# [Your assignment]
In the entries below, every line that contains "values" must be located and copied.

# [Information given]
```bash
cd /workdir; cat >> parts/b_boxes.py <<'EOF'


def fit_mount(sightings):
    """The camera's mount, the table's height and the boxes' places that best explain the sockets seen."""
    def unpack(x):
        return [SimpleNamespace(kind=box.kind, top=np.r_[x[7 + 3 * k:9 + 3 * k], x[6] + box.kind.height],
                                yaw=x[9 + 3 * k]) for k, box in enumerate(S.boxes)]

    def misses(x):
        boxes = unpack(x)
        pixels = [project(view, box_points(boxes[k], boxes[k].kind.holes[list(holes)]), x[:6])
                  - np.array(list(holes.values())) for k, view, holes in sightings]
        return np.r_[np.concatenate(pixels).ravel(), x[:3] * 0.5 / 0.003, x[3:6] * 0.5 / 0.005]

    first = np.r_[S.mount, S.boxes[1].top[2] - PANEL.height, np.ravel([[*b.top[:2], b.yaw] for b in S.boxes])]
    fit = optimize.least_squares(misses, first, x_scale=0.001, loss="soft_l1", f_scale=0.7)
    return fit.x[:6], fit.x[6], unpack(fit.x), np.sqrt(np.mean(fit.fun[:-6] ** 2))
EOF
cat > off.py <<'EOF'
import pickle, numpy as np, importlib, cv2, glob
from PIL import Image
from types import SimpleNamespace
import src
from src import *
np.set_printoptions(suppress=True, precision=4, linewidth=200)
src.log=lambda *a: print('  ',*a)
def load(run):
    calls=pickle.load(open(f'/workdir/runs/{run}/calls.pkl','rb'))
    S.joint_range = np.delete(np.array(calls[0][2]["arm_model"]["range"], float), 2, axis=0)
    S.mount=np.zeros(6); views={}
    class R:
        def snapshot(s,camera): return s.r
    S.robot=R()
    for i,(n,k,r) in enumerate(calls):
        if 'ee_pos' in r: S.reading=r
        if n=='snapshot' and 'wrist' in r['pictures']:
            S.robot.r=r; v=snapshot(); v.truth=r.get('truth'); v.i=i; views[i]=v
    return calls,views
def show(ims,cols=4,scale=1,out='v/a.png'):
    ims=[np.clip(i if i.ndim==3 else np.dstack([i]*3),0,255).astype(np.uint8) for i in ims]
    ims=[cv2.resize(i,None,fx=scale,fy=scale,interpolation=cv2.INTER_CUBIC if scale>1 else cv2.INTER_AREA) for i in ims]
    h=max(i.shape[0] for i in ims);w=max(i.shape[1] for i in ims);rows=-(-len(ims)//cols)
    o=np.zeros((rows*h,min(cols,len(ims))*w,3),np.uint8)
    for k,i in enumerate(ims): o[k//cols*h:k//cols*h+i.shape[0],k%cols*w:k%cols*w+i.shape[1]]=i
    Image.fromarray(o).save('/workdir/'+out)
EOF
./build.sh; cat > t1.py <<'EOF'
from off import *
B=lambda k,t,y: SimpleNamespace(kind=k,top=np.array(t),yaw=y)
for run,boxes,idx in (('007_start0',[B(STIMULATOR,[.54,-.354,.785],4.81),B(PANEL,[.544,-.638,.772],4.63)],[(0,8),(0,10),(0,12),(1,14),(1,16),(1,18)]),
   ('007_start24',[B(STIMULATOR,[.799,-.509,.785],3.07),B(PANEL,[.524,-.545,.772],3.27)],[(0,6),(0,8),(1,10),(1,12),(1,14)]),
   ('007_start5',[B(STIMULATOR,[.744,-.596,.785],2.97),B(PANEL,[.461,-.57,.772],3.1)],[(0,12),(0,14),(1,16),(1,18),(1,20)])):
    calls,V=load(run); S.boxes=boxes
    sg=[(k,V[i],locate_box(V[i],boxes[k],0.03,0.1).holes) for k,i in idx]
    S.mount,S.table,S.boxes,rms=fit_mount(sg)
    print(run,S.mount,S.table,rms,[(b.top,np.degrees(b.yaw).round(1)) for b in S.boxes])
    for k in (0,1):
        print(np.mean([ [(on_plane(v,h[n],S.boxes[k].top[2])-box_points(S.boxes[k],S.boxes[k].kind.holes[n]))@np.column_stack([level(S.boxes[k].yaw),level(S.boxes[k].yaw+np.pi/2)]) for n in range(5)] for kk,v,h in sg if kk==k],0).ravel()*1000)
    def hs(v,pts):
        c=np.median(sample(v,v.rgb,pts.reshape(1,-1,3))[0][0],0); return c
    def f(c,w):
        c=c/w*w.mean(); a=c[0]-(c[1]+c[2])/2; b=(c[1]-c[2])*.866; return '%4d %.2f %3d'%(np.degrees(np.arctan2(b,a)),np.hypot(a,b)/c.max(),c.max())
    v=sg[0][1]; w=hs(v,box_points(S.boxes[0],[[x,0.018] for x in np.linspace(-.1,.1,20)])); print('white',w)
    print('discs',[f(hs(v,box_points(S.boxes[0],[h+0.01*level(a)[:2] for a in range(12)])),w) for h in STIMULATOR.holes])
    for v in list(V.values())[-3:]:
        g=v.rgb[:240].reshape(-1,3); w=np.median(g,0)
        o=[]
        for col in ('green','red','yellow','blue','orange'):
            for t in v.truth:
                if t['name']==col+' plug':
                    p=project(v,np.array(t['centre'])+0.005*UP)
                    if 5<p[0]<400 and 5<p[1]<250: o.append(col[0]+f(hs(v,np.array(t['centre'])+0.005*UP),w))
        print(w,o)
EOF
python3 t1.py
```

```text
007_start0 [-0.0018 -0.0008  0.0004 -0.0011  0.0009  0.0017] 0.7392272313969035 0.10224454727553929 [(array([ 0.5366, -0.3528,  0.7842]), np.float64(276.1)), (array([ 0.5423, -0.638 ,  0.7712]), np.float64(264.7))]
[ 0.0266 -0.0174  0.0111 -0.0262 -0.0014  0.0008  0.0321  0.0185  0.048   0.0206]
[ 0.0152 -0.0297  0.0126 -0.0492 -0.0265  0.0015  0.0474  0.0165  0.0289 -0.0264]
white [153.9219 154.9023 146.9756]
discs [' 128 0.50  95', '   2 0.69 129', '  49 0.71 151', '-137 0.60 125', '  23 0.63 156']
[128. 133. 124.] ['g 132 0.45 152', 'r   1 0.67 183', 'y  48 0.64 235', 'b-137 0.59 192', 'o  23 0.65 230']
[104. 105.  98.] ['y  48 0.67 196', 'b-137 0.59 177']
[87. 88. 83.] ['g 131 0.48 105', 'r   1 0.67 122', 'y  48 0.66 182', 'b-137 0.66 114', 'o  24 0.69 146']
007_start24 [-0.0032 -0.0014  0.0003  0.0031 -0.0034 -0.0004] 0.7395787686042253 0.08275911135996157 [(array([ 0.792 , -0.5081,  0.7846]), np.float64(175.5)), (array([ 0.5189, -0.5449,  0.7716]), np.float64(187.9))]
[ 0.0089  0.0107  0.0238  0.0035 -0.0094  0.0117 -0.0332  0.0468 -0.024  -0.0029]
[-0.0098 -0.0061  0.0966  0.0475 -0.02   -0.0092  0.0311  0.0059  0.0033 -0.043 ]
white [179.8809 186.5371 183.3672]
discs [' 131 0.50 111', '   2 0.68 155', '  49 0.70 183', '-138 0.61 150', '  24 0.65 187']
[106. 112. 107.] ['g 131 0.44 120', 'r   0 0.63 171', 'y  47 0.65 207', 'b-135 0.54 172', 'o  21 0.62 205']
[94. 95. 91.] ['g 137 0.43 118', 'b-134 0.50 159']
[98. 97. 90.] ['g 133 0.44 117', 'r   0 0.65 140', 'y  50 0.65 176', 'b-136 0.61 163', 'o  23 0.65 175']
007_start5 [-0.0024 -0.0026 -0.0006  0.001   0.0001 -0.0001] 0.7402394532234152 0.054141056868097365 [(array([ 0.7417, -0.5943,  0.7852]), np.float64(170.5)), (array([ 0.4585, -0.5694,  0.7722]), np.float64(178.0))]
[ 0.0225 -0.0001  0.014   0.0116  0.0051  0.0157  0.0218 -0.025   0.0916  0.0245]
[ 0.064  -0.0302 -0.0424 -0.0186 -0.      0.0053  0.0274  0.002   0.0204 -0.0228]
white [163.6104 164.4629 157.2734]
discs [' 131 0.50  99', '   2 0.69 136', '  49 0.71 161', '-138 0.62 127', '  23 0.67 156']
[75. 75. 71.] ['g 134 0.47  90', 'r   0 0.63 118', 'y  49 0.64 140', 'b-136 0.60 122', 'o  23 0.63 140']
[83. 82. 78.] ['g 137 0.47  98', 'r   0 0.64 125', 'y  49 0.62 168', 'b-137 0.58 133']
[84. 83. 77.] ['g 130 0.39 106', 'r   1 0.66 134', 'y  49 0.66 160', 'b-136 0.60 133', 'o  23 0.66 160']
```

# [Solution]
                  - np.array(list(holes.values())) for k, view, holes in sightings]
    for v in list(V.values())[-3:]:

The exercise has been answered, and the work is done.